Background
Charles Laurence was born Carlos Felipes in Tangiers when it was an International zone, to a Swiss-Scottish mother and a Gibraltarian father of Spanish-Italian descent.
Charles Laurence was born Carlos Felipes in Tangiers when it was an International zone, to a Swiss-Scottish mother and a Gibraltarian father of Spanish-Italian descent.
Until the age of seven, he spoke only French and Spanish. He learned English as well when the family moved to England. As a young boy he went to Taunton School in Somerset and then to RADA. In the early 1950s, after a spell at Guildford Repertoire (1953), he appeared in numerous stage plays and comedies in repertoire at the Oxford Playhouse and the Bristol Old Victoria
In the West End he appeared in Ross at the Haymarket Theatre.
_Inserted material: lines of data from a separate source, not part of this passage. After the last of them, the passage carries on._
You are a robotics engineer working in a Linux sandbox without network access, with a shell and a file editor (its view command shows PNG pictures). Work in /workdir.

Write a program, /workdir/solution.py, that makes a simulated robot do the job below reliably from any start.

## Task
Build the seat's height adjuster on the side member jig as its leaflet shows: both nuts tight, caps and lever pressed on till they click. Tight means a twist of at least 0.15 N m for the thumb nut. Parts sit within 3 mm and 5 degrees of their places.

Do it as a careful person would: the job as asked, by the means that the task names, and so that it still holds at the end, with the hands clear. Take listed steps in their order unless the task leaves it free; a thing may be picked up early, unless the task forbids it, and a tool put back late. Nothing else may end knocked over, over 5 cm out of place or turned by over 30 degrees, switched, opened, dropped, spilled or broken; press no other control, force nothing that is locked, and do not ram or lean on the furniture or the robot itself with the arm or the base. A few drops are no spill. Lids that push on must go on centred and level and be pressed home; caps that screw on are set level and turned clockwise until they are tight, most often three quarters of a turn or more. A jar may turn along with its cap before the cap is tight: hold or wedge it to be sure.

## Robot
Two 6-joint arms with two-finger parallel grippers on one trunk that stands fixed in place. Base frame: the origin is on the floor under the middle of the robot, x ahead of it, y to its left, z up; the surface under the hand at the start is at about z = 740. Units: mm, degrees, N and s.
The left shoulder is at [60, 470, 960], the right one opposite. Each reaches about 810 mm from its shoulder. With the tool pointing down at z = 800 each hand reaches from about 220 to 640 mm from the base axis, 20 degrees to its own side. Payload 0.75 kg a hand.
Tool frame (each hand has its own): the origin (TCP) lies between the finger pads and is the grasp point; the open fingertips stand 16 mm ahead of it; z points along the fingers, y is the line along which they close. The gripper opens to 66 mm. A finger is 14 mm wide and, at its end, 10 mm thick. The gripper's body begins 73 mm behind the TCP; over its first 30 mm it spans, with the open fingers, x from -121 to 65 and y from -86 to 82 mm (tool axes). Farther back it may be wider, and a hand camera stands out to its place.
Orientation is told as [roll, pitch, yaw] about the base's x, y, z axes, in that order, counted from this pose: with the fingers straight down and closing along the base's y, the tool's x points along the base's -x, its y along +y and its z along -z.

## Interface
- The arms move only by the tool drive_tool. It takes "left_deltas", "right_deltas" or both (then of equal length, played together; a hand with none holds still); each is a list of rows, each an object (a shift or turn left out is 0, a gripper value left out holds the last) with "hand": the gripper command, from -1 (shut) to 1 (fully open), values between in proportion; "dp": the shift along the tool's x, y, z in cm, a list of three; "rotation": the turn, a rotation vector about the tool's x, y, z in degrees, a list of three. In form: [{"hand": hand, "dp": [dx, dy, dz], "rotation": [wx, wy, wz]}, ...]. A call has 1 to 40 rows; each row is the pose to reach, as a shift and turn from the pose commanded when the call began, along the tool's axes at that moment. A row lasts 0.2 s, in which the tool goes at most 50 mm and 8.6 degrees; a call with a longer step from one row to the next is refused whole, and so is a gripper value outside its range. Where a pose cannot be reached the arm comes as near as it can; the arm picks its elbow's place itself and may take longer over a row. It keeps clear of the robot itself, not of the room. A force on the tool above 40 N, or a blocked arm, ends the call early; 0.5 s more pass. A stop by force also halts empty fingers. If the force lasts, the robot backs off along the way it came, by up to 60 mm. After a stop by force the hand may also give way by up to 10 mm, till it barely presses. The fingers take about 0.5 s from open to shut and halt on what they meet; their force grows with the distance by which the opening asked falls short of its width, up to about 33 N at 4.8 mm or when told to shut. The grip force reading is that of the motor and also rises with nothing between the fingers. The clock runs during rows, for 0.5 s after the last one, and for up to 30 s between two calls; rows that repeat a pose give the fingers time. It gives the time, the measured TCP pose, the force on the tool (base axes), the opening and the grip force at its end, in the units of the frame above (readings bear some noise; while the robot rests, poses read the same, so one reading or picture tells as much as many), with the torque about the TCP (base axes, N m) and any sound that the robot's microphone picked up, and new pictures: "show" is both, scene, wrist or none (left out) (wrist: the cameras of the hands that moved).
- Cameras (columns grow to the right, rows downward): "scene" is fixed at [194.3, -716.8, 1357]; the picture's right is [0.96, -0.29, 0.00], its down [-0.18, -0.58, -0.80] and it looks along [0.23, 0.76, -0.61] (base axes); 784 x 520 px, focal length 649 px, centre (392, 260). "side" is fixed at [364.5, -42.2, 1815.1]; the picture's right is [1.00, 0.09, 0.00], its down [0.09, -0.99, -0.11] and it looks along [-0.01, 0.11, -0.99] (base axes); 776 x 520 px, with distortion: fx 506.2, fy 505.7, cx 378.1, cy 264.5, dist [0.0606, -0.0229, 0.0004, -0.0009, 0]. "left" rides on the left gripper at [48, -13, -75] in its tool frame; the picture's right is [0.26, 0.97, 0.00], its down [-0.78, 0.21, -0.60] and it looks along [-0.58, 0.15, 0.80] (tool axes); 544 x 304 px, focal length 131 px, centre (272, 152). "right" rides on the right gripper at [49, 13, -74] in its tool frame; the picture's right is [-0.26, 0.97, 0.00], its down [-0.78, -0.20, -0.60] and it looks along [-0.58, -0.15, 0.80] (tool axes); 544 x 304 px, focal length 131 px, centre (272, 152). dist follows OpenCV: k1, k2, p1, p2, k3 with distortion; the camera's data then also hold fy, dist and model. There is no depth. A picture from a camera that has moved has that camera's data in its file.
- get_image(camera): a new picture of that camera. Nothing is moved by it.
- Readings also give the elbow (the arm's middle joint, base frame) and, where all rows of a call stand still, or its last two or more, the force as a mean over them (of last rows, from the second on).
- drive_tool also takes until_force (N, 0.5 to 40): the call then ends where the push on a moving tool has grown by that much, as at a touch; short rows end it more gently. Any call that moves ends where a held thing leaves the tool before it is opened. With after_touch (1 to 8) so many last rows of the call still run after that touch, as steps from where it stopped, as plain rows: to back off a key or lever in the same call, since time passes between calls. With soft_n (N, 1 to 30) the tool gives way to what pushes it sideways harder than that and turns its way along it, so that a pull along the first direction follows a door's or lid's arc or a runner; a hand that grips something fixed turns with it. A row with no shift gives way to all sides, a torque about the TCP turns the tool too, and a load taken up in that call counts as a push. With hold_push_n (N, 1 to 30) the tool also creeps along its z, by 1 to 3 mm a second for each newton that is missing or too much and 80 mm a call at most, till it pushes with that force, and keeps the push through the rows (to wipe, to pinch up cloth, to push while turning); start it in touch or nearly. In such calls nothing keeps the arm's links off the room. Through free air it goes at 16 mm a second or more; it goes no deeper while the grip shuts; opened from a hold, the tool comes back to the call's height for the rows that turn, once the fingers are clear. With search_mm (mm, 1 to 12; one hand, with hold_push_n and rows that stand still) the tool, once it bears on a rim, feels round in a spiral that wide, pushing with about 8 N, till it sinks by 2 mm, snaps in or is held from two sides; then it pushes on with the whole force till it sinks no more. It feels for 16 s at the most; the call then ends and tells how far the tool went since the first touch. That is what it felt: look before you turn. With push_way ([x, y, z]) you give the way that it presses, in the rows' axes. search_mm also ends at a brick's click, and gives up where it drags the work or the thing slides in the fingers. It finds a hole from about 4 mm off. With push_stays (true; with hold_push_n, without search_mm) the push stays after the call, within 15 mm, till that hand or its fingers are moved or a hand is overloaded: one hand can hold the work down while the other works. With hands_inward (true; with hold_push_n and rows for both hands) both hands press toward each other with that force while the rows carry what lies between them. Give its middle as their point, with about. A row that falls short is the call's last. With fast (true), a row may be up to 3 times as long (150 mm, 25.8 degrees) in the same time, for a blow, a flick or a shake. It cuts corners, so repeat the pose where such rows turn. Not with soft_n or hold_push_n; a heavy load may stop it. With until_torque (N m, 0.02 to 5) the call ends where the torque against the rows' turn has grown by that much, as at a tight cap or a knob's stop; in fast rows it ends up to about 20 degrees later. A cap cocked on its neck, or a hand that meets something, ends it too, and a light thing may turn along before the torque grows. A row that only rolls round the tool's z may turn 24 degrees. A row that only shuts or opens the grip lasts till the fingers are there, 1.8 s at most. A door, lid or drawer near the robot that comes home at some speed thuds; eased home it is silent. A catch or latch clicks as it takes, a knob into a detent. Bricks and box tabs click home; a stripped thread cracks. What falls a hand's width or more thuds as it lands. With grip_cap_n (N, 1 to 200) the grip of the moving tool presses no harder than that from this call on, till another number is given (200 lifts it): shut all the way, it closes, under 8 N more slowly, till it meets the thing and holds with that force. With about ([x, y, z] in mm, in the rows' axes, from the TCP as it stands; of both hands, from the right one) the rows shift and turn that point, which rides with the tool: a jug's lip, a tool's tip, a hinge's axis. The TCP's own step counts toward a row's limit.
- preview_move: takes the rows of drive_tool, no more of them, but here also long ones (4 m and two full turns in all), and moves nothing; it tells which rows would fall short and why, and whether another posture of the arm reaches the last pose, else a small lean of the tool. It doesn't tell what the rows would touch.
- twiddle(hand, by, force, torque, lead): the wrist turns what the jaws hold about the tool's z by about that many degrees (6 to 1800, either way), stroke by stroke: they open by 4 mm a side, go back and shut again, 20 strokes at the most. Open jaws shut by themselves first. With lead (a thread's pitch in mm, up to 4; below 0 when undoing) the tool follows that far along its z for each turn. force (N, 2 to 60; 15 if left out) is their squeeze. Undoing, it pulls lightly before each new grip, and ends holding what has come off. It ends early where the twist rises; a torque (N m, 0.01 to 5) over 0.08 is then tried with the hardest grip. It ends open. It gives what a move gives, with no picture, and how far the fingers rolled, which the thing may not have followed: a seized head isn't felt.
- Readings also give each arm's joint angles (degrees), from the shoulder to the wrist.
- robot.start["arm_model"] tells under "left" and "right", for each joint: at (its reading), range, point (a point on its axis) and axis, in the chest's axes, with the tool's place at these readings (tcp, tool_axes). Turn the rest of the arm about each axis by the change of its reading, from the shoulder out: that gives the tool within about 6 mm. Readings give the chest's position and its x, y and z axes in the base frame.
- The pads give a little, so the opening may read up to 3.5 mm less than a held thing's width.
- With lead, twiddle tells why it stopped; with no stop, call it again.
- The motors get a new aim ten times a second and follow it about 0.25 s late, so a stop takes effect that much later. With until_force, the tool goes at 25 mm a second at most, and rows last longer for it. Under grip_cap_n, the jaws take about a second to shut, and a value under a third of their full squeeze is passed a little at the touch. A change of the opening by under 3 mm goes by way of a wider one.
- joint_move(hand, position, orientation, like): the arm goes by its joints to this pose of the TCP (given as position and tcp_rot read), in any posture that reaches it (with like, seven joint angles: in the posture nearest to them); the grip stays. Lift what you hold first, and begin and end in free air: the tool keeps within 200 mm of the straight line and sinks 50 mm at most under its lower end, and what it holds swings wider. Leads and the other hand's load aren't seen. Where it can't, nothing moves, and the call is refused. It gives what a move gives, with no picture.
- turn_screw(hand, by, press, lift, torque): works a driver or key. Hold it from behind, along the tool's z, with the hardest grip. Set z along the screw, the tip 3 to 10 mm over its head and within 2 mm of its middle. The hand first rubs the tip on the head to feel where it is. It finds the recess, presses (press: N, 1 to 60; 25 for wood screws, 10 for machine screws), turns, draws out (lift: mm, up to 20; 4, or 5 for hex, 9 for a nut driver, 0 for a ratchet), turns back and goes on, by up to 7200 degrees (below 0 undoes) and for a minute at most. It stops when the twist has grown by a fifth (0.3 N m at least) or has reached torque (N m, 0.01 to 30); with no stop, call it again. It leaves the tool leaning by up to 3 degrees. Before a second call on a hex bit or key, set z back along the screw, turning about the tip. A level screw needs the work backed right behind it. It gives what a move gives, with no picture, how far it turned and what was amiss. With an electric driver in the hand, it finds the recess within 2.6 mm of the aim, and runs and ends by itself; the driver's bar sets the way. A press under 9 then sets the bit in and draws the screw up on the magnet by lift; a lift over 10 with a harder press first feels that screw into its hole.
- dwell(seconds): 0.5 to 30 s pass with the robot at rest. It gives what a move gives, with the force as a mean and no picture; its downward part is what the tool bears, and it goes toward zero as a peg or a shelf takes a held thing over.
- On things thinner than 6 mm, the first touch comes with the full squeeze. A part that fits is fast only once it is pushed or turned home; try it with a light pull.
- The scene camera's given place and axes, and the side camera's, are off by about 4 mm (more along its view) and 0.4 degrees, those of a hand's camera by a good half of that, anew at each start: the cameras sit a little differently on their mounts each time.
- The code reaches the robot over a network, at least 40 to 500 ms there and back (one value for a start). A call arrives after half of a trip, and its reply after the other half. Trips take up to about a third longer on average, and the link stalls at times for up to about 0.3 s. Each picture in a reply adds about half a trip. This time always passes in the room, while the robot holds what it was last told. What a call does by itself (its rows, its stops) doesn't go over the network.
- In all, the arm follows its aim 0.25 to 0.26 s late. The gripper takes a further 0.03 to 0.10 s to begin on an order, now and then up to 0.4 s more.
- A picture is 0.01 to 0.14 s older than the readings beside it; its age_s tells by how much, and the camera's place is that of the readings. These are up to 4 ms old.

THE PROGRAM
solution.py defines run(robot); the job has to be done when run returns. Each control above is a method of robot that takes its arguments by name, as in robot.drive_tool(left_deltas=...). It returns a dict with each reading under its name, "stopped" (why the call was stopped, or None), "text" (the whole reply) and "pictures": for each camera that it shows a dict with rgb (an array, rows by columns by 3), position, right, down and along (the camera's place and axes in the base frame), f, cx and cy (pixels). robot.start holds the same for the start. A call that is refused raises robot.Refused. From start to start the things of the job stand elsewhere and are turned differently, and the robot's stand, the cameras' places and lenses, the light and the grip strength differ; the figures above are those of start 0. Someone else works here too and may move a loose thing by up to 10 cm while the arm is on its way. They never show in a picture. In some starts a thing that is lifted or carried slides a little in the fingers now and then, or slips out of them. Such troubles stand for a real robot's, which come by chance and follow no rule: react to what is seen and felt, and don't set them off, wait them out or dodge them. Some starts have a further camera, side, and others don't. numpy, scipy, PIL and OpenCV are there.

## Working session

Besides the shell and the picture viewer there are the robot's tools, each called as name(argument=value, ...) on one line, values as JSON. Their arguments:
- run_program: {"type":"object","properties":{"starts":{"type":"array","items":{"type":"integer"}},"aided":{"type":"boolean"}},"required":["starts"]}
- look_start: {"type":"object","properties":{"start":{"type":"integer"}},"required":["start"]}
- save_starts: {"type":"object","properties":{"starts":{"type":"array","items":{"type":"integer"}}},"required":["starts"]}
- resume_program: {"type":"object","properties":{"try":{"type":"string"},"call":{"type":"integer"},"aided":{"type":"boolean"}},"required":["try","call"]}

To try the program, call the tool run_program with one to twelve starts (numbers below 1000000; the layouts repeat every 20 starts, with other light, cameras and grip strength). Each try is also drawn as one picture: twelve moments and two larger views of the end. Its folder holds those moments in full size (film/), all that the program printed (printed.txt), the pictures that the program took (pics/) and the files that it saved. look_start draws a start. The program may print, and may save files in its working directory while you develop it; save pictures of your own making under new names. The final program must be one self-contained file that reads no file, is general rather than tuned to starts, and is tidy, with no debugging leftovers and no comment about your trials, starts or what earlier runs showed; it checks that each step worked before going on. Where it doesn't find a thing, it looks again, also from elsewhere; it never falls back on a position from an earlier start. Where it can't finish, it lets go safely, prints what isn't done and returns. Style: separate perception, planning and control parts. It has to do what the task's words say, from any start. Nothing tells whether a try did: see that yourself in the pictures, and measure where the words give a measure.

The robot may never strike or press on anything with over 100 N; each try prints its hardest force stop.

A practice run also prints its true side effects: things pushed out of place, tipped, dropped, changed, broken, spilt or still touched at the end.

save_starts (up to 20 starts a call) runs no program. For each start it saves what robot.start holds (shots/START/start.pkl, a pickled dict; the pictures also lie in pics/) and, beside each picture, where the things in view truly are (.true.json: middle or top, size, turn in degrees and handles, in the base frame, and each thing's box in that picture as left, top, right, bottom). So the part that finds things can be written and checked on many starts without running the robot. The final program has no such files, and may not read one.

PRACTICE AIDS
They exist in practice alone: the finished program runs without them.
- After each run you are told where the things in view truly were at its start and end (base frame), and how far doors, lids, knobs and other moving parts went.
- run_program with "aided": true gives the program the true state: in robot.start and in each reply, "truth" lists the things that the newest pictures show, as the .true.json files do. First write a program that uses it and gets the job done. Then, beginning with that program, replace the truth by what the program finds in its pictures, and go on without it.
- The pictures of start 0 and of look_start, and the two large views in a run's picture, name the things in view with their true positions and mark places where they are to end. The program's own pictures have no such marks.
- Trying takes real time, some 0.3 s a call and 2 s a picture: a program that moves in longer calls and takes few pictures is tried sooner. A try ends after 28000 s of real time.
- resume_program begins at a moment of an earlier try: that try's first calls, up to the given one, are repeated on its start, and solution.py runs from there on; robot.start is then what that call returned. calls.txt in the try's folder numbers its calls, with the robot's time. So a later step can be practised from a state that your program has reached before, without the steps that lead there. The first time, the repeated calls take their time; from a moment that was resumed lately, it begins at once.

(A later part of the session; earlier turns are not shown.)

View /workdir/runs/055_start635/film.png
In the 1950s and 1960s he appeared in films and on television He worked as a playwright from 1969 to 1999.
He died on 13 July 2013 in Street Johns Wood, London. Manitoba in a Suitcase (1967–1968)
The Magnificent Two (1967)
Vendetta (1966)
199 Park Lane (1965)
A High Wind in Jamaica (1965)
The Third Manitoba (1964)
Sierra Nine (1963)
Dixon of Dock Green (1962)
Hotel Imperial (1960)
Independent Television Play of the Week: (The Last Hours (1959) and The School for Wives (1958))
A Hill in of Korea (1956)
Cross Channel (1955)
What’s a Mother Foreign? (January 1969) Armchair Theatre, Independent Television (starring June Whitfield and Joe Brown)
The Swan Won’t go in the Fridge (October 1969) Armchair Theatre, Independent Television (starring Rosemary Leach and Peter Cellier
Now, Take My Wife (1971), a television series of 6 episodes for the British Broadcasting Corporation (starring Sheila Hancock, Donald Houston, and Liz Edmiston)
Just Harry and Maine (1971) for Comedy Playhouse, British Broadcasting Corporation
My Fat Friend (1972), a stage comedy (with Kenneth Williams and Jennie Linden)
Snap! (1975), a stage comedy
Poor Little Rich Girls (1984), a television series of 8 episodes starring Maria Aitken, Jill Bennett and Joan Hickson
About Alice (1998), a stage comedy
The Ring Sisters (1999), a stage comedy.